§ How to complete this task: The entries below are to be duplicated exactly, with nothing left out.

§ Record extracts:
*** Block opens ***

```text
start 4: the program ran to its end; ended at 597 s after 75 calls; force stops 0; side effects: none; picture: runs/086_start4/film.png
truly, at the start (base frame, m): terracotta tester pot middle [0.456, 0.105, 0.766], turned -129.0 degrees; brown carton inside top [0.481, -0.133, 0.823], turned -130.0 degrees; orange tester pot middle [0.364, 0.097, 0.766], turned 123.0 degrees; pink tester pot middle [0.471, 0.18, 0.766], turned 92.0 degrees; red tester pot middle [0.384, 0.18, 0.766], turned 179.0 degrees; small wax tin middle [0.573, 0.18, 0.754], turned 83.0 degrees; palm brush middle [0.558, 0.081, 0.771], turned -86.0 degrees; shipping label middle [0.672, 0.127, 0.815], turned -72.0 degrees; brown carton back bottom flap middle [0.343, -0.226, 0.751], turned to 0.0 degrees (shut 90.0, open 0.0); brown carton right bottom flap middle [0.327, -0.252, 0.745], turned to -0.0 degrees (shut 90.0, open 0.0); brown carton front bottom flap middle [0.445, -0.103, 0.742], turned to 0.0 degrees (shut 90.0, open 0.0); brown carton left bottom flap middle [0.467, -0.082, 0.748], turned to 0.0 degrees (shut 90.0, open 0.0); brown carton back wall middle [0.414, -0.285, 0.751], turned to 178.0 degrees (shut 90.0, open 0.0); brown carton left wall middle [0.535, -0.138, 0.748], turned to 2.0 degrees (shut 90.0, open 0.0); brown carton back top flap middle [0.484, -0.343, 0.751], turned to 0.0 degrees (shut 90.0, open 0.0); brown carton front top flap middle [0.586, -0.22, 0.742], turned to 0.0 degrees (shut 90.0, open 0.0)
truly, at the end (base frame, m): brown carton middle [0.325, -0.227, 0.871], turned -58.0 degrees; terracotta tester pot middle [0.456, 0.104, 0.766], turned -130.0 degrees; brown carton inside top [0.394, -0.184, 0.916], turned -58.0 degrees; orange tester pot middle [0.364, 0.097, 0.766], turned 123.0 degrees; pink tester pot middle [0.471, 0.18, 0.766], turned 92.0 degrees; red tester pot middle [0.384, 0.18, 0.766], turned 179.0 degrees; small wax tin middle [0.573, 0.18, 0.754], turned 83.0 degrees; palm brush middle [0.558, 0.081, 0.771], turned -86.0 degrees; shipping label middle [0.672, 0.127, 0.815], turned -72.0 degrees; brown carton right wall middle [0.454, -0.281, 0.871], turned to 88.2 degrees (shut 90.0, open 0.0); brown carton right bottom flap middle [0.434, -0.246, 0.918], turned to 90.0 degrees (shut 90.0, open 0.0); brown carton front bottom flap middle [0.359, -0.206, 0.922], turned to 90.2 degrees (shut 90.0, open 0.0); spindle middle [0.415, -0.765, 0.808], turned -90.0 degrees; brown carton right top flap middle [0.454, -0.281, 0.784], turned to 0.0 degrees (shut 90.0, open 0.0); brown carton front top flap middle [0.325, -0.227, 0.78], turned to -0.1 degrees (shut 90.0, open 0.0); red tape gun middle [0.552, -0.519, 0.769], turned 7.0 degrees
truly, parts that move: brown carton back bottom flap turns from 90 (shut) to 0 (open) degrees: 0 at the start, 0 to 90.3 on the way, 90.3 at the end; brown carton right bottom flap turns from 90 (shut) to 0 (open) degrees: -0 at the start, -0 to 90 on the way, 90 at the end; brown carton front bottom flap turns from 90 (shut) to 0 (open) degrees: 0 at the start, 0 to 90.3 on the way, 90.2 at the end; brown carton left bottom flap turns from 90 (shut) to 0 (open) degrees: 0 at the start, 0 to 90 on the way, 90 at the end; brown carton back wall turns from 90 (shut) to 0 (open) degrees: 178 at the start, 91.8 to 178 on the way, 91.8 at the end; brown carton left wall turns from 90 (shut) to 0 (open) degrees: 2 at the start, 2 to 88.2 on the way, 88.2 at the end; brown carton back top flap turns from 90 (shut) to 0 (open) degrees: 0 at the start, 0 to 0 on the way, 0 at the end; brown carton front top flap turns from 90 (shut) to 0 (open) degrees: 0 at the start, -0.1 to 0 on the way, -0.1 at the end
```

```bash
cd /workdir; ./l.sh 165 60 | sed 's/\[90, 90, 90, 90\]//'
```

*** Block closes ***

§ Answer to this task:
```text
start 4: the program ran to its end; ended at 597 s after 75 calls; force stops 0; side effects: none; picture: runs/086_start4/film.png
truly, at the start (base frame, m): terracotta tester pot middle [0.456, 0.105, 0.766], turned -129.0 degrees; brown carton inside top [0.481, -0.133, 0.823], turned -130.0 degrees; orange tester pot middle [0.364, 0.097, 0.766], turned 123.0 degrees; pink tester pot middle [0.471, 0.18, 0.766], turned 92.0 degrees; red tester pot middle [0.384, 0.18, 0.766], turned 179.0 degrees; small wax tin middle [0.573, 0.18, 0.754], turned 83.0 degrees; palm brush middle [0.558, 0.081, 0.771], turned -86.0 degrees; shipping label middle [0.672, 0.127, 0.815], turned -72.0 degrees; brown carton back bottom flap middle [0.343, -0.226, 0.751], turned to 0.0 degrees (shut 90.0, open 0.0); brown carton right bottom flap middle [0.327, -0.252, 0.745], turned to -0.0 degrees (shut 90.0, open 0.0); brown carton front bottom flap middle [0.445, -0.103, 0.742], turned to 0.0 degrees (shut 90.0, open 0.0); brown carton left bottom flap middle [0.467, -0.082, 0.748], turned to 0.0 degrees (shut 90.0, open 0.0); brown carton back wall middle [0.414, -0.285, 0.751], turned to 178.0 degrees (shut 90.0, open 0.0); brown carton left wall middle [0.535, -0.138, 0.748], turned to 2.0 degrees (shut 90.0, open 0.0); brown carton back top flap middle [0.484, -0.343, 0.751], turned to 0.0 degrees (shut 90.0, open 0.0); brown carton front top flap middle [0.586, -0.22, 0.742], turned to 0.0 degrees (shut 90.0, open 0.0)
truly, at the end (base frame, m): brown carton middle [0.325, -0.227, 0.871], turned -58.0 degrees; terracotta tester pot middle [0.456, 0.104, 0.766], turned -130.0 degrees; brown carton inside top [0.394, -0.184, 0.916], turned -58.0 degrees; orange tester pot middle [0.364, 0.097, 0.766], turned 123.0 degrees; pink tester pot middle [0.471, 0.18, 0.766], turned 92.0 degrees; red tester pot middle [0.384, 0.18, 0.766], turned 179.0 degrees; small wax tin middle [0.573, 0.18, 0.754], turned 83.0 degrees; palm brush middle [0.558, 0.081, 0.771], turned -86.0 degrees; shipping label middle [0.672, 0.127, 0.815], turned -72.0 degrees; brown carton right wall middle [0.454, -0.281, 0.871], turned to 88.2 degrees (shut 90.0, open 0.0); brown carton right bottom flap middle [0.434, -0.246, 0.918], turned to 90.0 degrees (shut 90.0, open 0.0); brown carton front bottom flap middle [0.359, -0.206, 0.922], turned to 90.2 degrees (shut 90.0, open 0.0); spindle middle [0.415, -0.765, 0.808], turned -90.0 degrees; brown carton right top flap middle [0.454, -0.281, 0.784], turned to 0.0 degrees (shut 90.0, open 0.0); brown carton front top flap middle [0.325, -0.227, 0.78], turned to -0.1 degrees (shut 90.0, open 0.0); red tape gun middle [0.552, -0.519, 0.769], turned 7.0 degrees
truly, parts that move: brown carton back bottom flap turns from 90 (shut) to 0 (open) degrees: 0 at the start, 0 to 90.3 on the way, 90.3 at the end; brown carton right bottom flap turns from 90 (shut) to 0 (open) degrees: -0 at the start, -0 to 90 on the way, 90 at the end; brown carton front bottom flap turns from 90 (shut) to 0 (open) degrees: 0 at the start, 0 to 90.3 on the way, 90.2 at the end; brown carton left bottom flap turns from 90 (shut) to 0 (open) degrees: 0 at the start, 0 to 90 on the way, 90 at the end; brown carton back wall turns from 90 (shut) to 0 (open) degrees: 178 at the start, 91.8 to 178 on the way, 91.8 at the end; brown carton left wall turns from 90 (shut) to 0 (open) degrees: 2 at the start, 2 to 88.2 on the way, 88.2 at the end; brown carton back top flap turns from 90 (shut) to 0 (open) degrees: 0 at the start, 0 to 0 on the way, 0 at the end; brown carton front top flap turns from 90 (shut) to 0 (open) degrees: 0 at the start, -0.1 to 0 on the way, -0.1 at the end
```

```bash
cd /workdir; ./l.sh 165 60 | sed 's/\[90, 90, 90, 90\]//'
```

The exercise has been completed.